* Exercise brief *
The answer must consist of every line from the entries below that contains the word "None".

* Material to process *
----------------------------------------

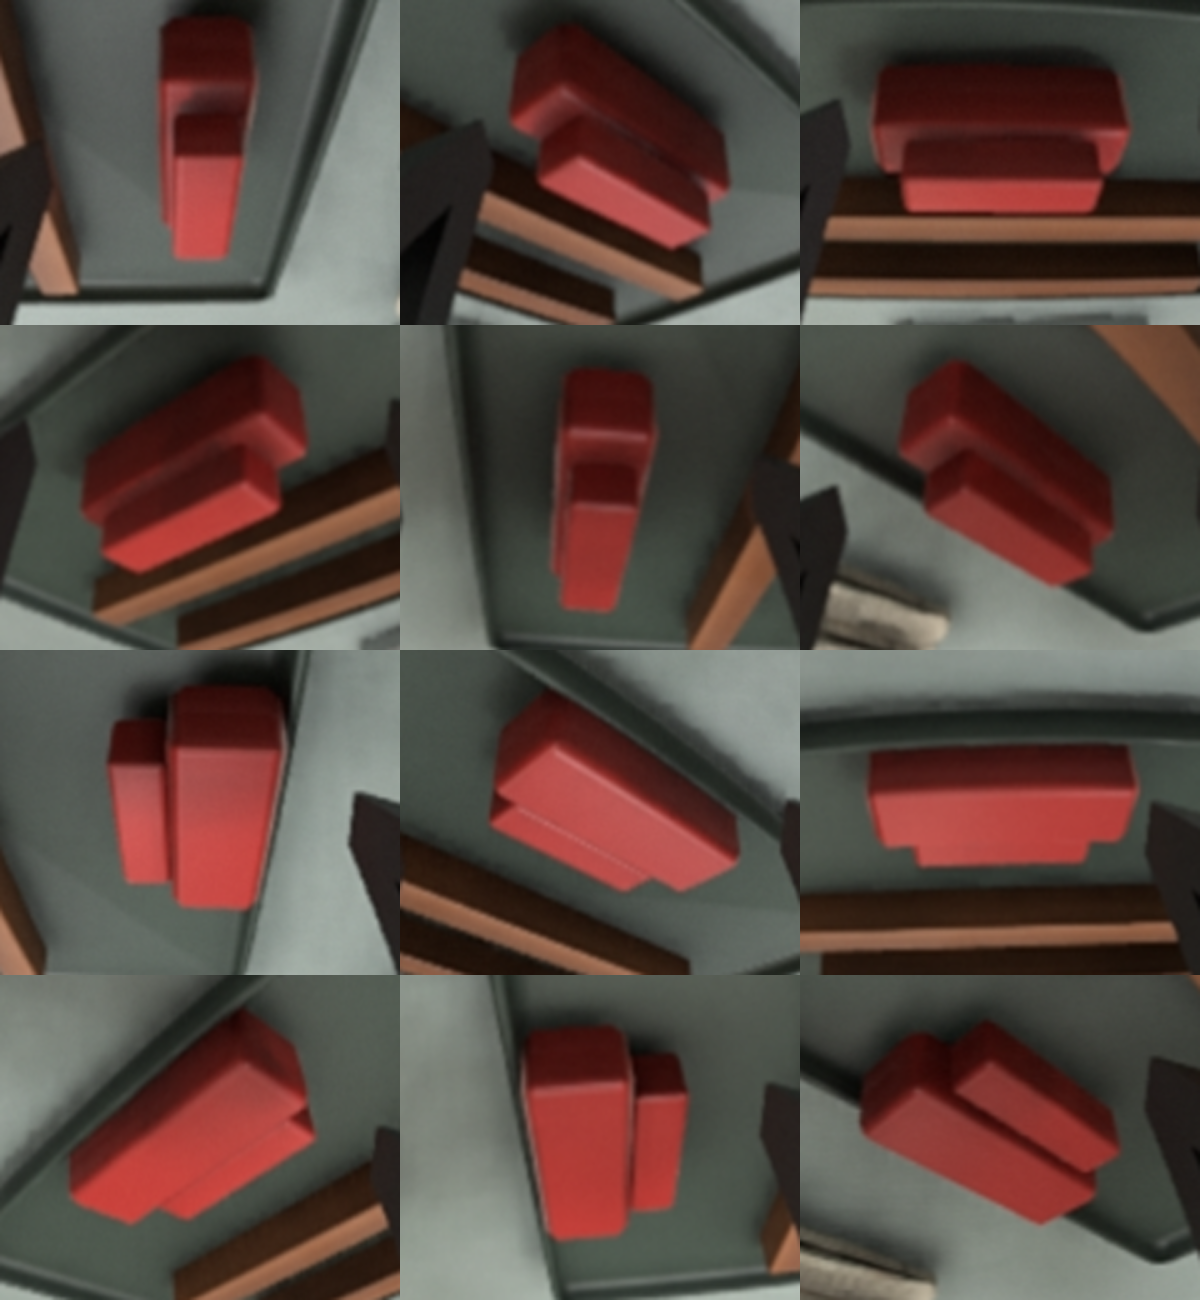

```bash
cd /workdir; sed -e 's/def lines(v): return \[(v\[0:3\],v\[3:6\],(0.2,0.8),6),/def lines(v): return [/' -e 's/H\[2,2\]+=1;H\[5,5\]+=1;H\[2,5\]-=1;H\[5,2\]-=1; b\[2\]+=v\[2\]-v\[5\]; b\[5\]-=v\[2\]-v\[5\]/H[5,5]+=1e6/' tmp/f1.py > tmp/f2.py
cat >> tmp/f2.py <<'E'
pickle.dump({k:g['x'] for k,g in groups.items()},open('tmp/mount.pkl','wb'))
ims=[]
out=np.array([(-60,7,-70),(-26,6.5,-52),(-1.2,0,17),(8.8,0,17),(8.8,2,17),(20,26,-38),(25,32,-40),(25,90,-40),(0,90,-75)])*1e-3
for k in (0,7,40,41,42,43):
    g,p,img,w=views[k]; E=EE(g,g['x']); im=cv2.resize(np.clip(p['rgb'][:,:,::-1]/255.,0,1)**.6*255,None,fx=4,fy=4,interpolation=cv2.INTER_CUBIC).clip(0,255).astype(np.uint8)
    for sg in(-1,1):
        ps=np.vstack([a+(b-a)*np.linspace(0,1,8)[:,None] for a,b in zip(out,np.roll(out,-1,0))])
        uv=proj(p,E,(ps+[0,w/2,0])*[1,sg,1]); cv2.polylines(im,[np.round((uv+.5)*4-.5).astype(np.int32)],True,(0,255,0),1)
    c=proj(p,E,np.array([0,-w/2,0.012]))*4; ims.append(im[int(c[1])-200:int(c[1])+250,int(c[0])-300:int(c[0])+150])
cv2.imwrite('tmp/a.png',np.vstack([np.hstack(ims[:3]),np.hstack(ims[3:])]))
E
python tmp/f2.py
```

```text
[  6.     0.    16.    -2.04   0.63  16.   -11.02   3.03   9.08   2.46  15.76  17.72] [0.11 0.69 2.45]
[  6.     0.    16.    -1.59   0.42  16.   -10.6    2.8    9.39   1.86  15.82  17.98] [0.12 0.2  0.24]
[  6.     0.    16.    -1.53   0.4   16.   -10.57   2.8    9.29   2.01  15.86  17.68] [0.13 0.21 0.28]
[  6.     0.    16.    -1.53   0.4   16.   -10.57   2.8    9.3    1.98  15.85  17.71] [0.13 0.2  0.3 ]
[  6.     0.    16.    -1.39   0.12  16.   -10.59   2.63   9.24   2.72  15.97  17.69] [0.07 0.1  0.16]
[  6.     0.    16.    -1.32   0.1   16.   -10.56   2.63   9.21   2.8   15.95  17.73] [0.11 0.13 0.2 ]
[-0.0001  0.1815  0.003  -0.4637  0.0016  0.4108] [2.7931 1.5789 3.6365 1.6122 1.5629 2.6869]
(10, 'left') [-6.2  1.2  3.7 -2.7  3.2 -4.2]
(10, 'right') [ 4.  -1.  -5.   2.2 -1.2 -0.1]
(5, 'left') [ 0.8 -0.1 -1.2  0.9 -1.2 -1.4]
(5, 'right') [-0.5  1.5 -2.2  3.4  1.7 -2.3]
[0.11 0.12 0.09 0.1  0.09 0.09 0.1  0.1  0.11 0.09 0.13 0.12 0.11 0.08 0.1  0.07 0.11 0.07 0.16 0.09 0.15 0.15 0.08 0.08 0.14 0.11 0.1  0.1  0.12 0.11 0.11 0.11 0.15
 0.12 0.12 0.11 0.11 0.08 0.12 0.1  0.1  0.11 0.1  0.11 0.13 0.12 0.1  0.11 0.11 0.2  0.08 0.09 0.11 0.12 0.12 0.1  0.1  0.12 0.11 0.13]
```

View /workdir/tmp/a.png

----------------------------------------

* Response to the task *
    g,p,img,w=views[k]; E=EE(g,g['x']); im=cv2.resize(np.clip(p['rgb'][:,:,::-1]/255.,0,1)**.6*255,None,fx=4,fy=4,interpolation=cv2.INTER_CUBIC).clip(0,255).astype(np.uint8)
        ps=np.vstack([a+(b-a)*np.linspace(0,1,8)[:,None] for a,b in zip(out,np.roll(out,-1,0))])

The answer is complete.